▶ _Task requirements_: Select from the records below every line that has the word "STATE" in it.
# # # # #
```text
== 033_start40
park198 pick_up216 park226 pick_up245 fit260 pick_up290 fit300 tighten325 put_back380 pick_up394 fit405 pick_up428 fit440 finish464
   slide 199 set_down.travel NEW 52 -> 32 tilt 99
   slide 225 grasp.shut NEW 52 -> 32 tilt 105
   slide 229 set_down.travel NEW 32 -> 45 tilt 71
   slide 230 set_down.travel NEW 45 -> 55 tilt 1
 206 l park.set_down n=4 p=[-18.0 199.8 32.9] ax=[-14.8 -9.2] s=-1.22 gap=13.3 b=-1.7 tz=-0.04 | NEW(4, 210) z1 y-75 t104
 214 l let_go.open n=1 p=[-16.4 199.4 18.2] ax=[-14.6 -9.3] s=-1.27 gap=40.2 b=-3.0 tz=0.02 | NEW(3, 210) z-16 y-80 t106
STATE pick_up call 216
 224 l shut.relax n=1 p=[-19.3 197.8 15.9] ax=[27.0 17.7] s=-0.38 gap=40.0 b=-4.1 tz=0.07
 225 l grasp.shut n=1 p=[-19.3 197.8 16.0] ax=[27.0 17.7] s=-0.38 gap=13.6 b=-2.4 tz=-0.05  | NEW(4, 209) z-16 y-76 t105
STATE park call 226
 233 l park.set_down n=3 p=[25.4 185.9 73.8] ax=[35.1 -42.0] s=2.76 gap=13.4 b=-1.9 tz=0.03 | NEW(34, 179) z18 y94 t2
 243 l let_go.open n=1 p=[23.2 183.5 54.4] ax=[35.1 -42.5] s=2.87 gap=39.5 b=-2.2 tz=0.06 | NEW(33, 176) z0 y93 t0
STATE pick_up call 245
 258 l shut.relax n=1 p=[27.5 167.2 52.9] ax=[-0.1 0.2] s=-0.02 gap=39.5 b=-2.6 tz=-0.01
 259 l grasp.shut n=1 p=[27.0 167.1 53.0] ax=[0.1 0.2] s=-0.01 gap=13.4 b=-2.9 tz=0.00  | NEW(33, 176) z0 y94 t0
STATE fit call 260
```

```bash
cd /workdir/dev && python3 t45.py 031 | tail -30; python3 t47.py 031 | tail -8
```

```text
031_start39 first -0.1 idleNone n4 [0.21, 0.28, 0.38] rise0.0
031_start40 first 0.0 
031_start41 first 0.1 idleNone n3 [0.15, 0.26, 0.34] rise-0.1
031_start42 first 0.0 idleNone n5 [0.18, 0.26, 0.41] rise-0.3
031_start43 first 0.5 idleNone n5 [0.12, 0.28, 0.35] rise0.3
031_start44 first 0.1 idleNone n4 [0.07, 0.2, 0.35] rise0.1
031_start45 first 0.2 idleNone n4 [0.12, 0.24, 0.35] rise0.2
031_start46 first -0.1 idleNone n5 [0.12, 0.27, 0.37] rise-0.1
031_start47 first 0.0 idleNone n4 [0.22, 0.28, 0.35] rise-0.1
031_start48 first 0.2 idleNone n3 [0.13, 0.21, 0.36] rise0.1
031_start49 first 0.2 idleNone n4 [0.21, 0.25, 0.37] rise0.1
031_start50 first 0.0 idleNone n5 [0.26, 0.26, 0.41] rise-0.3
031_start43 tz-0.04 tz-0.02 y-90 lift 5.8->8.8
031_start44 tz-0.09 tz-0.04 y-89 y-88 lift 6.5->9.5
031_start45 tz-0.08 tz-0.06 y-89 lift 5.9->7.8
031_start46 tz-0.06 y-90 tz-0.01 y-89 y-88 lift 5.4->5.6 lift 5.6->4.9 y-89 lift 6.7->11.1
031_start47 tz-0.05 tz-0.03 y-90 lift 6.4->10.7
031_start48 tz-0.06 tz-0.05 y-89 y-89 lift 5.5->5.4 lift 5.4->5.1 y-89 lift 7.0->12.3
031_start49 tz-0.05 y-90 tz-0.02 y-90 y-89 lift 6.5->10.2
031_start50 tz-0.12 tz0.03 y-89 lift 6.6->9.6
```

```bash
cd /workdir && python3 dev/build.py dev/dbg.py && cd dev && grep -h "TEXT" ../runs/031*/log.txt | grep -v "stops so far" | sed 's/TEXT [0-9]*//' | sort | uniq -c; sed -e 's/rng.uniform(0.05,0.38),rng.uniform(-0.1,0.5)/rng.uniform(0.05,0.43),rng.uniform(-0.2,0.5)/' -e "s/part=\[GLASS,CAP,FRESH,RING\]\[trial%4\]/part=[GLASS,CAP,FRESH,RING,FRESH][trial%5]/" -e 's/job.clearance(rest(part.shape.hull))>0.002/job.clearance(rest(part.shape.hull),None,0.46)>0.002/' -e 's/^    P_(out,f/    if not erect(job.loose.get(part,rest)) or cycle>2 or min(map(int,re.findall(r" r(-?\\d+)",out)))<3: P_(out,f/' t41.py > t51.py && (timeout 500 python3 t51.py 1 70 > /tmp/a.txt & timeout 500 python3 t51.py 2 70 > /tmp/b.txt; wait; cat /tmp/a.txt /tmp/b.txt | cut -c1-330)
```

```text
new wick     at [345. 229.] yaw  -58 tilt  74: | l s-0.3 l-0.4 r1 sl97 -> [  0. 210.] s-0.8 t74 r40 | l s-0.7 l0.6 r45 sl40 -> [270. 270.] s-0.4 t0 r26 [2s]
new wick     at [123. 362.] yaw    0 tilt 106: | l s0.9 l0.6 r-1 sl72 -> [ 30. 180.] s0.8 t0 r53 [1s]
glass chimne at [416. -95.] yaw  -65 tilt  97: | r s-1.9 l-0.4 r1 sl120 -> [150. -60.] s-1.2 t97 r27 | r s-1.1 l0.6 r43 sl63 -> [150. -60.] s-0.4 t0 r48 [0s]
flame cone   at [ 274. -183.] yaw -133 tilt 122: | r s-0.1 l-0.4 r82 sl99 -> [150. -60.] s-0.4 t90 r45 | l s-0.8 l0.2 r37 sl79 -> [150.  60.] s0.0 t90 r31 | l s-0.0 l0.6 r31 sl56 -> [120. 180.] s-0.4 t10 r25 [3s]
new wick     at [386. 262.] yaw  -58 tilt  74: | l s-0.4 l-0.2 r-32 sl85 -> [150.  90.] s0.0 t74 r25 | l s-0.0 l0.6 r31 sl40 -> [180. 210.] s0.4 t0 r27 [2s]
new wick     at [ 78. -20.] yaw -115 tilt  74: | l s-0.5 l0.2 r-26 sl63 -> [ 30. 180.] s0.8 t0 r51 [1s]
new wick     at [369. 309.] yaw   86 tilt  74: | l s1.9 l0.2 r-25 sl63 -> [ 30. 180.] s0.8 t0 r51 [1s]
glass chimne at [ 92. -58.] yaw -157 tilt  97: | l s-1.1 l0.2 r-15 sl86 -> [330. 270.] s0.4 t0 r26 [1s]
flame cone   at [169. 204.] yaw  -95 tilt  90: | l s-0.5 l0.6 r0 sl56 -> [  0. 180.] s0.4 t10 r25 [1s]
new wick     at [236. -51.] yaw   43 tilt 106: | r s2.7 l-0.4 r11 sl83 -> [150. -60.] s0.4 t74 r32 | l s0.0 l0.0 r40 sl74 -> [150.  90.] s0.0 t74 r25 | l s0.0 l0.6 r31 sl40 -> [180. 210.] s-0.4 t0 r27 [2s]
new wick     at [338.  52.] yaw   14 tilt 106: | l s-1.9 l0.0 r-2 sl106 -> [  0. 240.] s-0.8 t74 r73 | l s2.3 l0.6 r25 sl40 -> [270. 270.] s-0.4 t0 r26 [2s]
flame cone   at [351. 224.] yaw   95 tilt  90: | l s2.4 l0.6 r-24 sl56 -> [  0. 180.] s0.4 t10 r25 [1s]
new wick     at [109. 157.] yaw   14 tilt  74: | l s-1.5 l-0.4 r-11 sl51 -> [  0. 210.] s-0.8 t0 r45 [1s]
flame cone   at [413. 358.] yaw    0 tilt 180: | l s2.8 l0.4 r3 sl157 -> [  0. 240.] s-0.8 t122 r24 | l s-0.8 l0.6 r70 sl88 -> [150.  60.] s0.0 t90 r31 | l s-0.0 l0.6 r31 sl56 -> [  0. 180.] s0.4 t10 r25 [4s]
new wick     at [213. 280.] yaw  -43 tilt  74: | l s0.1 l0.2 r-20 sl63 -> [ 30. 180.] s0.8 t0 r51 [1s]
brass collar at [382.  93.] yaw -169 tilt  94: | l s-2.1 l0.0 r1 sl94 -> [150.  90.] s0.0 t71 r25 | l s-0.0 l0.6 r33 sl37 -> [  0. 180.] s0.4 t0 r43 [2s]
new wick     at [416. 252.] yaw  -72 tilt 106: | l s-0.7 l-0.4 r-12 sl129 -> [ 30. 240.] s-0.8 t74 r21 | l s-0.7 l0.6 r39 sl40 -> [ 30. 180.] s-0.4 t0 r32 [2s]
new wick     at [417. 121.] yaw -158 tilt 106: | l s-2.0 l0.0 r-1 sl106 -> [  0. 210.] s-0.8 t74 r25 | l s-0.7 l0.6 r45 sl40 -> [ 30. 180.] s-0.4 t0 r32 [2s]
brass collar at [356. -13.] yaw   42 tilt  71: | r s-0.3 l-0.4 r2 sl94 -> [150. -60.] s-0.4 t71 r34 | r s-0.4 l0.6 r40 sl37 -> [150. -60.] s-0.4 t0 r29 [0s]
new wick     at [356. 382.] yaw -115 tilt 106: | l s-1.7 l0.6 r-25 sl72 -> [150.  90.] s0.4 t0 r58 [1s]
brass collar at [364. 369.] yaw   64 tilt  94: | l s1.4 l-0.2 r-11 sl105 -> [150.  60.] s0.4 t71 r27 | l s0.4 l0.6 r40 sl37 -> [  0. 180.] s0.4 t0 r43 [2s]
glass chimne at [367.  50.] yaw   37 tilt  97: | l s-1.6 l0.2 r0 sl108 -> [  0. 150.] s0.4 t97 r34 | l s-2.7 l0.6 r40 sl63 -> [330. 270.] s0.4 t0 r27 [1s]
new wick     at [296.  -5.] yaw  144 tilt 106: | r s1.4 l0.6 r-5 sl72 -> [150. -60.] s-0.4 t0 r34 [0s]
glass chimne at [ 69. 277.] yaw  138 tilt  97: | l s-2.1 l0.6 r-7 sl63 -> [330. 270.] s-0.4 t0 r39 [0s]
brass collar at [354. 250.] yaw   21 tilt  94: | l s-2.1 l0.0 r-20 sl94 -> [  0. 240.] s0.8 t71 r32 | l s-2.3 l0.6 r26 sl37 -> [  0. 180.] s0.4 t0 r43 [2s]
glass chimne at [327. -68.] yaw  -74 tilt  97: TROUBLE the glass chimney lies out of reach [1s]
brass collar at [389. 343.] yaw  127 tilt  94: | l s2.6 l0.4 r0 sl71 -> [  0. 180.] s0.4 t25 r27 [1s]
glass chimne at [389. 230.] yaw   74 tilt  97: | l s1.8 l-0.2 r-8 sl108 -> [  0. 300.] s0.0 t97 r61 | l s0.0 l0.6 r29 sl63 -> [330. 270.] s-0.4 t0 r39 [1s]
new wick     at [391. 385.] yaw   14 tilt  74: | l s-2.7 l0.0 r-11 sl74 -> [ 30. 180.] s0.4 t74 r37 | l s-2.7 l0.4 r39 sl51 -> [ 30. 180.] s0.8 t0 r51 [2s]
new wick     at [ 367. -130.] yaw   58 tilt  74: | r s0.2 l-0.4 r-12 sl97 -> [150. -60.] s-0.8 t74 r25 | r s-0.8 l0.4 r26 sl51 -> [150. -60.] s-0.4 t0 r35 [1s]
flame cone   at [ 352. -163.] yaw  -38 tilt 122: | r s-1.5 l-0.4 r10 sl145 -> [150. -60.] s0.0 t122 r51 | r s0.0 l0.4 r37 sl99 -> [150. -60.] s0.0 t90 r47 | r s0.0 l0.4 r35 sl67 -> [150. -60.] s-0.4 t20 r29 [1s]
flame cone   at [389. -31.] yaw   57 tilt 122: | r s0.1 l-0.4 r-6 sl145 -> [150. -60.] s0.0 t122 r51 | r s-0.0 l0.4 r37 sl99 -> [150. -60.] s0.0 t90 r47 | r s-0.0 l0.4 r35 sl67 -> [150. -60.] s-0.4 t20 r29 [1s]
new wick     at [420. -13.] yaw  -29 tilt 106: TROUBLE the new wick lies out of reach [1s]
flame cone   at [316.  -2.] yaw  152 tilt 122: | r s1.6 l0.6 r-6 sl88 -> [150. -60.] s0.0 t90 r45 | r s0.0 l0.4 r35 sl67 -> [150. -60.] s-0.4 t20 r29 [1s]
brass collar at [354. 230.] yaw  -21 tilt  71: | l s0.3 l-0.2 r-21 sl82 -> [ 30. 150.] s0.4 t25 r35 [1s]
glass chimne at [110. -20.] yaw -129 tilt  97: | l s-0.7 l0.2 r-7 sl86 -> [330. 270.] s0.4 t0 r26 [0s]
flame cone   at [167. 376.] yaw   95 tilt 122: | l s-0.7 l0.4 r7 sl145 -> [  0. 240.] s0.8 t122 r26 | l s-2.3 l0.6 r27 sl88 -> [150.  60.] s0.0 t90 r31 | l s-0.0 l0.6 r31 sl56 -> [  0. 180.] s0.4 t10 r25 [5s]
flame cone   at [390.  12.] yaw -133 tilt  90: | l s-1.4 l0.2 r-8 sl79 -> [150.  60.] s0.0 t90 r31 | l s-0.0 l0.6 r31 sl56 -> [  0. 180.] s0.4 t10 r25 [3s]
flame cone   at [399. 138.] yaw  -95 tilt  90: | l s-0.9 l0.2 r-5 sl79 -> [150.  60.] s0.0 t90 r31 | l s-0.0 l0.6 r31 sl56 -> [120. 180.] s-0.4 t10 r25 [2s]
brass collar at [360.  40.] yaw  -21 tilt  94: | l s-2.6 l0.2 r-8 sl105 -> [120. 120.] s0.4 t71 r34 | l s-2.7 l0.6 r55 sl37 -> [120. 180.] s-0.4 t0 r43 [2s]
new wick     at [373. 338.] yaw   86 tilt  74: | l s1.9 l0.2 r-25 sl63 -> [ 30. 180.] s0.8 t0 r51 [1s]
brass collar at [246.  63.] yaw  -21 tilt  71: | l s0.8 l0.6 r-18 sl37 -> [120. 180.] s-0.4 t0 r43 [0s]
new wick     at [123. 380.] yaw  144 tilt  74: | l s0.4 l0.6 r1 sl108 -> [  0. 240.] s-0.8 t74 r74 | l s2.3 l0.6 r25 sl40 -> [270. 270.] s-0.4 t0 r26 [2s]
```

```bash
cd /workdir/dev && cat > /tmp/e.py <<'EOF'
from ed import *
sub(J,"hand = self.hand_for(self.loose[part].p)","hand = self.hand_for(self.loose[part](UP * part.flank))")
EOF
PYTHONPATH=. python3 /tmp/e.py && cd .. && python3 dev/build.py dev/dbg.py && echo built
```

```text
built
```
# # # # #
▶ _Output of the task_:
STATE pick_up call 216
STATE park call 226
STATE pick_up call 245
STATE fit call 260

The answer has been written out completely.